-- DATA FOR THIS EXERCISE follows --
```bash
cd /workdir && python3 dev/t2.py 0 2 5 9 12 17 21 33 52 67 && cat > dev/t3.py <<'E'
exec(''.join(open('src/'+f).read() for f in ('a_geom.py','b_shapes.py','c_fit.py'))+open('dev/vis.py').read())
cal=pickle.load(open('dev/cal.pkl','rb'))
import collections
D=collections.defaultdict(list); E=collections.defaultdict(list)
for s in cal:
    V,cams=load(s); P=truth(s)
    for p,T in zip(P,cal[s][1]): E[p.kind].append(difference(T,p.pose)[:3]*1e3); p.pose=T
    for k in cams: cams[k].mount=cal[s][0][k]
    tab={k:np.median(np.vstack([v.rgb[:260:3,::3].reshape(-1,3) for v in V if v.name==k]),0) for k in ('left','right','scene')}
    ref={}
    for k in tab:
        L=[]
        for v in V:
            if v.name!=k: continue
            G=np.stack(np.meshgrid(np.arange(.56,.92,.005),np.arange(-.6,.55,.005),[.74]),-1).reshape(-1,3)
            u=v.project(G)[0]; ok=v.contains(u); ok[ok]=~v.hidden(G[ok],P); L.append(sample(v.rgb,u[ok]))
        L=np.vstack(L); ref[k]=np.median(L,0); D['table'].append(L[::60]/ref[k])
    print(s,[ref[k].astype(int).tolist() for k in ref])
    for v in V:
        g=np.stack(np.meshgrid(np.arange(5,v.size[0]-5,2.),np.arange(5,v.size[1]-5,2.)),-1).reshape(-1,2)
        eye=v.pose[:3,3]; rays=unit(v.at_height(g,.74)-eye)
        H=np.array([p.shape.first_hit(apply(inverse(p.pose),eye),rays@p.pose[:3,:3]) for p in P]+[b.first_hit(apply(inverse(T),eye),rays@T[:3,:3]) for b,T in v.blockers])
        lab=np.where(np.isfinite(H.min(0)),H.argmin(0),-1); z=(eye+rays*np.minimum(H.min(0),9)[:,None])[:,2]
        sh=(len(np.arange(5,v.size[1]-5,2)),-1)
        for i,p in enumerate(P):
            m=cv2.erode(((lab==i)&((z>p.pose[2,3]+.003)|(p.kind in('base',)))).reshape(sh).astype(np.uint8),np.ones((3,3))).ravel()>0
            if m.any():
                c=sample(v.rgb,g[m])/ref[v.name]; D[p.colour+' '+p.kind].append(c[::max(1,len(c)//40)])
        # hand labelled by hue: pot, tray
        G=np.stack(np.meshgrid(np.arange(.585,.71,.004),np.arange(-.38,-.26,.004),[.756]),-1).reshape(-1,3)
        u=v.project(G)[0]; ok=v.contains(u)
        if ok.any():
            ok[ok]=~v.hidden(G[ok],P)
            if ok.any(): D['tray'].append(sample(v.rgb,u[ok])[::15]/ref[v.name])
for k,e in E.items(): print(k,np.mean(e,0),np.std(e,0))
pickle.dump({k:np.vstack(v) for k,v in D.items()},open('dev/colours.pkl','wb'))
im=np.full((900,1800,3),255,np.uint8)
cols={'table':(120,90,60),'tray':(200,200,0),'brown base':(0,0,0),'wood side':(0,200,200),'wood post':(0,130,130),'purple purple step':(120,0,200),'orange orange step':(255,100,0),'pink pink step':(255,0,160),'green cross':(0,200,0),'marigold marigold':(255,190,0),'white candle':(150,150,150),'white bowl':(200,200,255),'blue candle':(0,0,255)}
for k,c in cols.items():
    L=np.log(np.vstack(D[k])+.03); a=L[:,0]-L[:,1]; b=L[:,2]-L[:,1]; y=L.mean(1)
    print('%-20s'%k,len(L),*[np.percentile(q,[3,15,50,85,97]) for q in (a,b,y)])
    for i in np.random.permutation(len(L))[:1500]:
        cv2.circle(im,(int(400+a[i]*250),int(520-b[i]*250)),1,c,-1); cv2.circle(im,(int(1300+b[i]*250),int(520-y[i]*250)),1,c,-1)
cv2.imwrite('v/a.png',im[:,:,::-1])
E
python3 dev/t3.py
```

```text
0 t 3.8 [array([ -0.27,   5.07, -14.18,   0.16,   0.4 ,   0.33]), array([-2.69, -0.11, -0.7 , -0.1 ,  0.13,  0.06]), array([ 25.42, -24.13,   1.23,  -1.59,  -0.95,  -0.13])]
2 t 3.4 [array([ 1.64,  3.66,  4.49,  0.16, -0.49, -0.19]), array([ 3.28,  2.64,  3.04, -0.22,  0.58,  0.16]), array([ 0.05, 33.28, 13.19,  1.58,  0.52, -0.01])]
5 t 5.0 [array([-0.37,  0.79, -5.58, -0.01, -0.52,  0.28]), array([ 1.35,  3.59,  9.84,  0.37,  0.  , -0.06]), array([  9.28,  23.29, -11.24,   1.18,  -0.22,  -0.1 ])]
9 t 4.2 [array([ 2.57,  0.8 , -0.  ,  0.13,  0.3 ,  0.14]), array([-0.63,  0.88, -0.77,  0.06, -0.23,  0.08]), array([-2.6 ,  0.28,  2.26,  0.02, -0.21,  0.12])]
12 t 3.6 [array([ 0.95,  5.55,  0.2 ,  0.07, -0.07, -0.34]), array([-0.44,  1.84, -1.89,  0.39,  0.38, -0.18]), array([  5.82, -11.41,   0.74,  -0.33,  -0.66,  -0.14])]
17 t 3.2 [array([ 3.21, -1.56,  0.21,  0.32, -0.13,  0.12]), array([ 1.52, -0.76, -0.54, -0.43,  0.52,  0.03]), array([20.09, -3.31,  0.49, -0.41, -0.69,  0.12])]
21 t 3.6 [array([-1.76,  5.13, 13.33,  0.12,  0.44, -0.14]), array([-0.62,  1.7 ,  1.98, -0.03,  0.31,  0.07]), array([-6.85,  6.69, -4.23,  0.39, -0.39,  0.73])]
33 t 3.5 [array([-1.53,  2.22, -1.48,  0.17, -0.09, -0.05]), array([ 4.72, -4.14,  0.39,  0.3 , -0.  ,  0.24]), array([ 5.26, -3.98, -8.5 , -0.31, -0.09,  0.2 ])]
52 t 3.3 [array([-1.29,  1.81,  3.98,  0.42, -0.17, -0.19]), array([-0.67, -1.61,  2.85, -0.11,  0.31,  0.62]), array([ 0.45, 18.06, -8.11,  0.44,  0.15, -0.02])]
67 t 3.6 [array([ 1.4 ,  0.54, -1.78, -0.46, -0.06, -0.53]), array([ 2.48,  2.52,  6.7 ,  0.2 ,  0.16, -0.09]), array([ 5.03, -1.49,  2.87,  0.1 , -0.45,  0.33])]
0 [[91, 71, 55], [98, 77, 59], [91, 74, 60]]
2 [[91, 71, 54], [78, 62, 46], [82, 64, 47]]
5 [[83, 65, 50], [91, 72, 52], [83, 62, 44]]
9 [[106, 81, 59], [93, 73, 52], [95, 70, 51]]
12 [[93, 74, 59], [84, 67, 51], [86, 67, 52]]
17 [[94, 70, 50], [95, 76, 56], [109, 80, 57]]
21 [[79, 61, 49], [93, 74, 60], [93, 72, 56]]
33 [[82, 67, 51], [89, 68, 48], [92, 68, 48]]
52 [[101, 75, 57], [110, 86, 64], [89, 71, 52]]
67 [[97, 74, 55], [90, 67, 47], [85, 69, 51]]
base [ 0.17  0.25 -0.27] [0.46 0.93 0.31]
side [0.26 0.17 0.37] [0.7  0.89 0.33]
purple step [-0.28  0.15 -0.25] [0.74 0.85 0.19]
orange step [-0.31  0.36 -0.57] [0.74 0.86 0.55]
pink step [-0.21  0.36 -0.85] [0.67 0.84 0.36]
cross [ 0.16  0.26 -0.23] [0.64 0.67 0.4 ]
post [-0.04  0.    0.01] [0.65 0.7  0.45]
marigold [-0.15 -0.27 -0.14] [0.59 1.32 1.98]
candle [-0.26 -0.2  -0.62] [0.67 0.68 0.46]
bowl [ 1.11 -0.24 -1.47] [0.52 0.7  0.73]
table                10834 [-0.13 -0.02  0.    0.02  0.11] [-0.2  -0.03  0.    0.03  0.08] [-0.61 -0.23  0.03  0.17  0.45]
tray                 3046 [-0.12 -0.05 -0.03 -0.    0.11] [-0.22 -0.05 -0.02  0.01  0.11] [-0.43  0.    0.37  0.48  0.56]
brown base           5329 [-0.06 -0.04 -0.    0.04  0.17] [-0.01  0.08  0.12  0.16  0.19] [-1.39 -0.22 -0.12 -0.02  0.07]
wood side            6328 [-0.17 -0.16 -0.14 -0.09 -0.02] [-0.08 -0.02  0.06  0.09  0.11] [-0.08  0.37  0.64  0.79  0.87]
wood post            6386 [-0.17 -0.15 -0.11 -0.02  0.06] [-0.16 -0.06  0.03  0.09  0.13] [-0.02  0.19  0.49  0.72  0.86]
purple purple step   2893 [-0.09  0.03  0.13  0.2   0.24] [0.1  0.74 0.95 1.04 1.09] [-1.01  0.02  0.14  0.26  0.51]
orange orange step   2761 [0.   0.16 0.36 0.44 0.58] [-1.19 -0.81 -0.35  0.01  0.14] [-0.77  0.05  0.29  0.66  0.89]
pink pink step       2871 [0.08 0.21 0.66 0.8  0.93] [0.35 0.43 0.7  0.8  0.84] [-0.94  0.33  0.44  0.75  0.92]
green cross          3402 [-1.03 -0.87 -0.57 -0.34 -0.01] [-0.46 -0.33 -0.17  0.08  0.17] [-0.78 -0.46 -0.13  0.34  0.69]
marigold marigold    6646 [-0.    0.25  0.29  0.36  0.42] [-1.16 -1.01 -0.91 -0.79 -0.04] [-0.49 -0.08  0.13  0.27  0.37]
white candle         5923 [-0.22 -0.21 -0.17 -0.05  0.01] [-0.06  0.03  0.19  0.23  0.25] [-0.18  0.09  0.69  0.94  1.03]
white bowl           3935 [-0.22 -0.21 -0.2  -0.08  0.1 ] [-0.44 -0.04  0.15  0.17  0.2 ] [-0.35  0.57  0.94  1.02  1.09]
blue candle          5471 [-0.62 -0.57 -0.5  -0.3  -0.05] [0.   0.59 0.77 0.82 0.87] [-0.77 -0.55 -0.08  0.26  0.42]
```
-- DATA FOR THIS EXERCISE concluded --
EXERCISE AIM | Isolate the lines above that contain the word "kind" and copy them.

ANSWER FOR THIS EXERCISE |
    for p,T in zip(P,cal[s][1]): E[p.kind].append(difference(T,p.pose)[:3]*1e3); p.pose=T
            m=cv2.erode(((lab==i)&((z>p.pose[2,3]+.003)|(p.kind in('base',)))).reshape(sh).astype(np.uint8),np.ones((3,3))).ravel()>0
                c=sample(v.rgb,g[m])/ref[v.name]; D[p.colour+' '+p.kind].append(c[::max(1,len(c)//40)])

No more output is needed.